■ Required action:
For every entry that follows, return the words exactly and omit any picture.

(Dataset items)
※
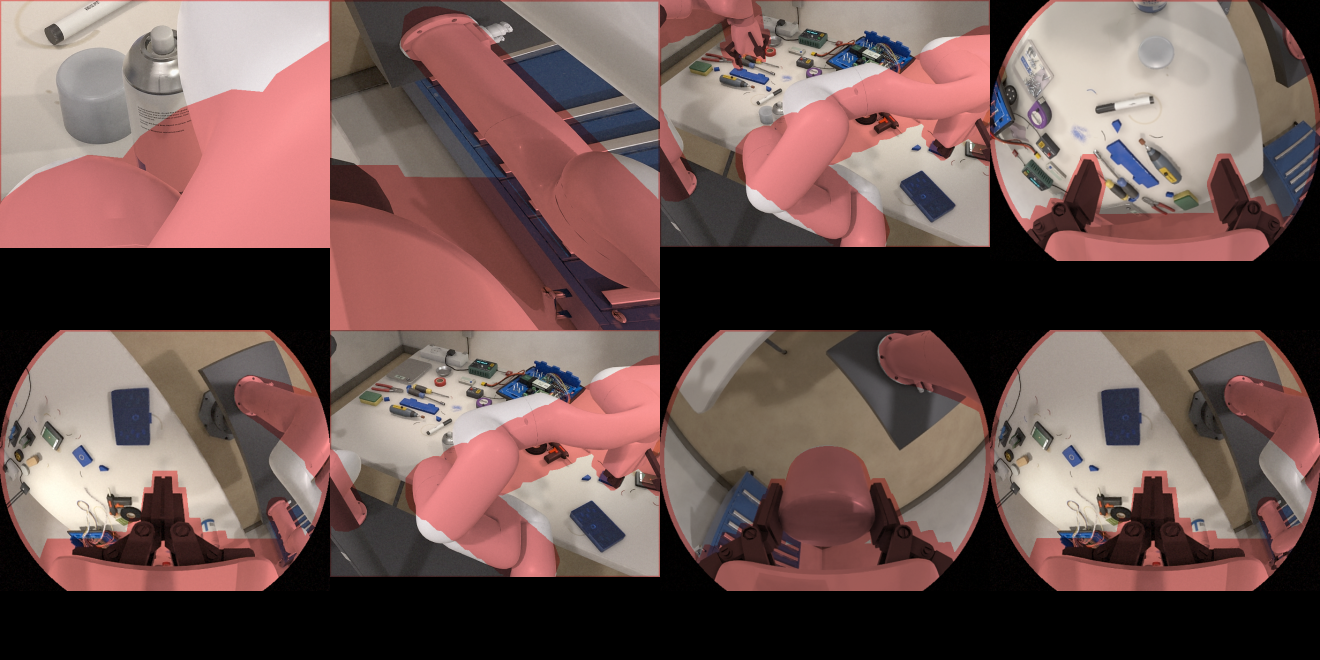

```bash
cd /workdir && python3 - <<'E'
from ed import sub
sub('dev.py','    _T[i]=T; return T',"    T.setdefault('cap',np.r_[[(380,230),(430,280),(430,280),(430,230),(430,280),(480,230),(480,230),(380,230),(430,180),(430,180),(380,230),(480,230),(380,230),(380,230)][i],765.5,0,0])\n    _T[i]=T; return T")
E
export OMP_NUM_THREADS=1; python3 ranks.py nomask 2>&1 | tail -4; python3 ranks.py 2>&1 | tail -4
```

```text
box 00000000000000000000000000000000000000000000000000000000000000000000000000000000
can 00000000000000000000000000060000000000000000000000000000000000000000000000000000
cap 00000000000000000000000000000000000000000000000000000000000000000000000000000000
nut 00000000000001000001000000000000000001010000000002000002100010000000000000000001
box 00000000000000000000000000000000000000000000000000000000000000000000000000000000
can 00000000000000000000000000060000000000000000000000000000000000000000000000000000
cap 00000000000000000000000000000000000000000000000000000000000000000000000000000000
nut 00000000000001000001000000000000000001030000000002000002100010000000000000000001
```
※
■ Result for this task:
```bash
cd /workdir && python3 - <<'E'
from ed import sub
sub('dev.py','    _T[i]=T; return T',"    T.setdefault('cap',np.r_[[(380,230),(430,280),(430,280),(430,230),(430,280),(480,230),(480,230),(380,230),(430,180),(430,180),(380,230),(480,230),(380,230),(380,230)][i],765.5,0,0])\n    _T[i]=T; return T")
E
export OMP_NUM_THREADS=1; python3 ranks.py nomask 2>&1 | tail -4; python3 ranks.py 2>&1 | tail -4
```

```text
box 00000000000000000000000000000000000000000000000000000000000000000000000000000000
can 00000000000000000000000000060000000000000000000000000000000000000000000000000000
cap 00000000000000000000000000000000000000000000000000000000000000000000000000000000
nut 00000000000001000001000000000000000001010000000002000002100010000000000000000001
box 00000000000000000000000000000000000000000000000000000000000000000000000000000000
can 00000000000000000000000000060000000000000000000000000000000000000000000000000000
cap 00000000000000000000000000000000000000000000000000000000000000000000000000000000
nut 00000000000001000001000000000000000001030000000002000002100010000000000000000001
```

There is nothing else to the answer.